Trauma team activation criteria: aiming for 90% and above
Background:
As trauma patients require immediate access to specialized care, trauma team activation (TTA) criteria were developed with the goal of ensuring the necessary resources are immediately available. Criteria are based on mechanism of injury and presenting physiologic criteria, anatomic criteria or special considerations. This triggers a system-wide response to respond immediately to the acutely injured trauma patient. A compliance of 90% or higher is required at all times.
Methods:
A retrospective analysis examined the compliance of TTAs for patients who met the criteria. Owing to low compliance, TTA criteria were updated to align with local destination guidelines and Centers for Disease Control and Prevention recommendations. A decision support tool was created to assist emergency staff to determine if patients met criteria on arrival and subsequently initiate a TTA. Additional reference material (lanyard cards and emergency department [ED] memo, used by charge nurses to collect information about incoming patients) were all updated for consistency.
Results:
In collaboration with the ED, the trauma team developed TTA criteria to ensure that the resources necessary to address the clinical needs of injured patients are immediately available.
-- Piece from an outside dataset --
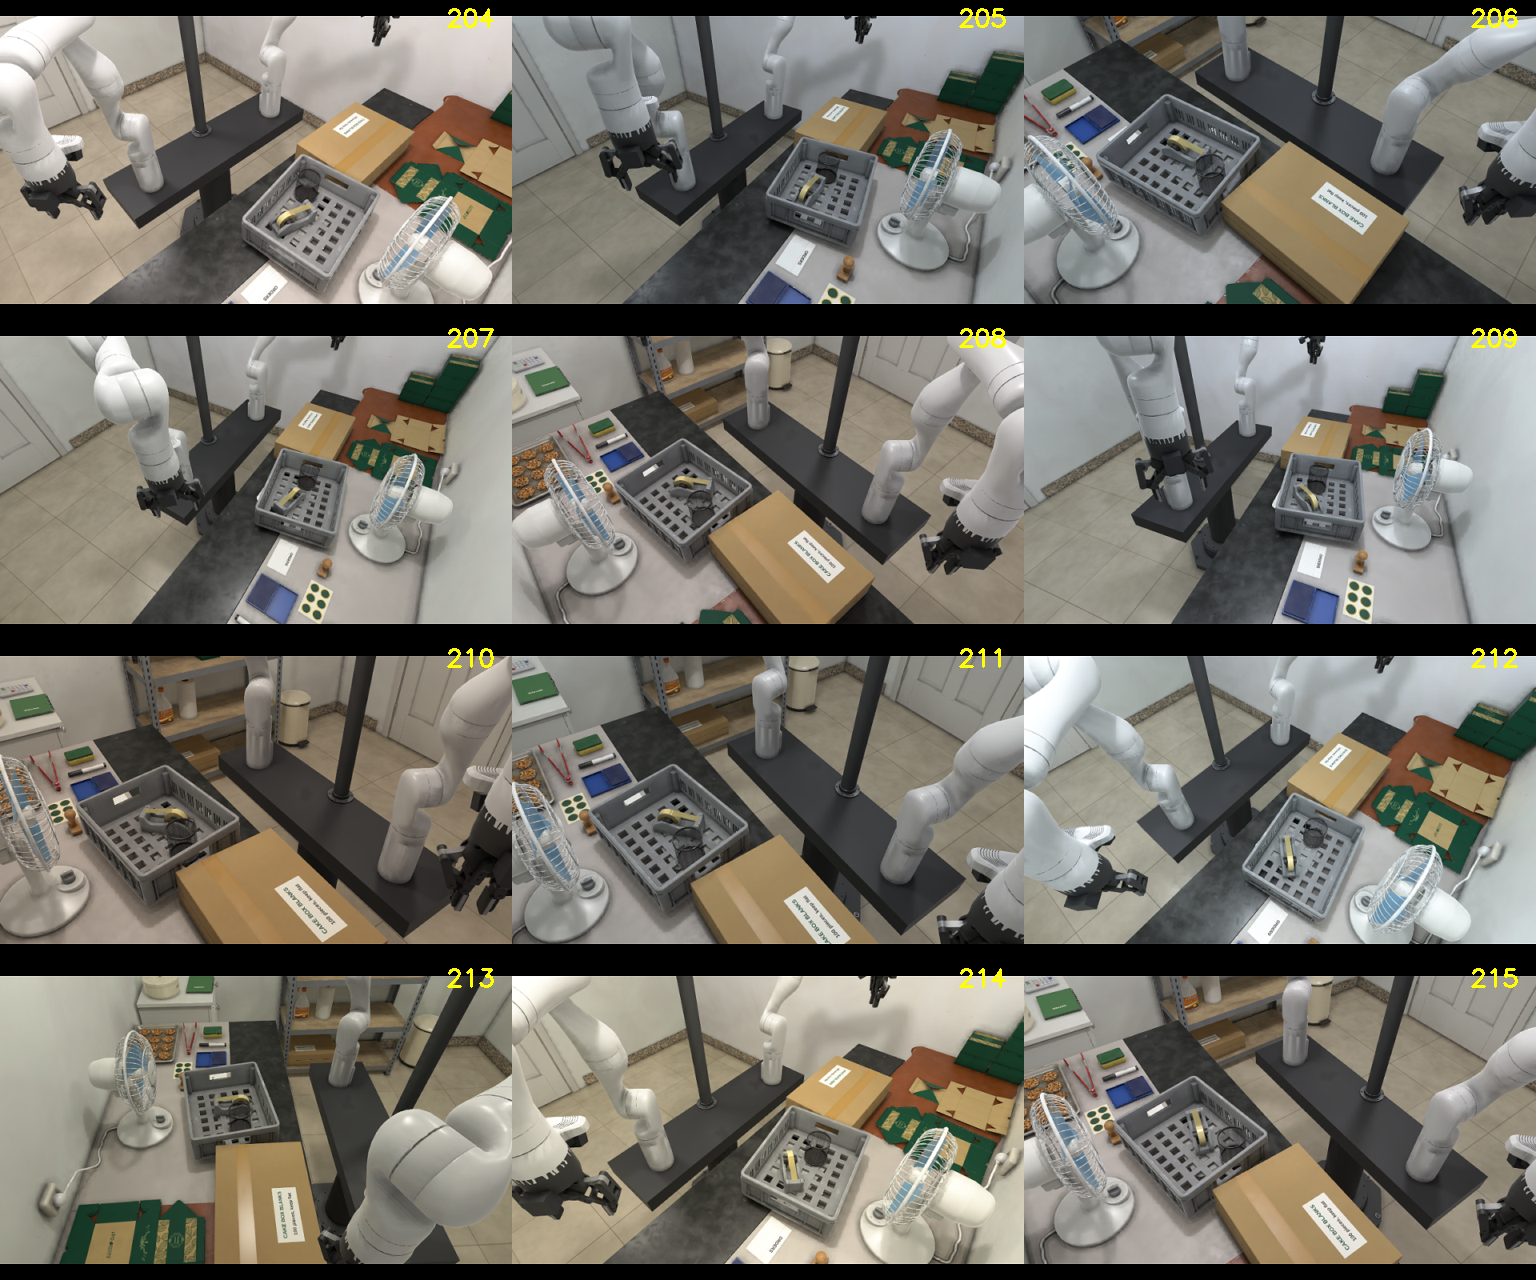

With the goal of improving the compliance of TTA to 90% and to meet the core indicator threshold for Accreditation Canada’s Trauma Distinction for patients who meet criteria, the compliance rate improved from 77%–89% to 91%–100%. The reference material for the ED at Vancouver General Hospital served as a guide that the team used in real time to guide decision-making. All missed activation cases were reviewed collaboratively between the trauma team and ED to determine the cause and areas of improvement.
Conclusion:
Activating a TTA provides immediate resources to seriously injured trauma patients, and is vital to saving lives. By creating a decision support tool and revising reference material available in the ED, TTA compliance for patients who meet criteria improved from 77%–89% to 91%–100%. The reference material serves as a guideline to activate and assemble the trauma team in order to expedite care of critical or seriously injured patients who require rapid, organized trauma resuscitation, evaluation and stabilization to promote optimal outcomes.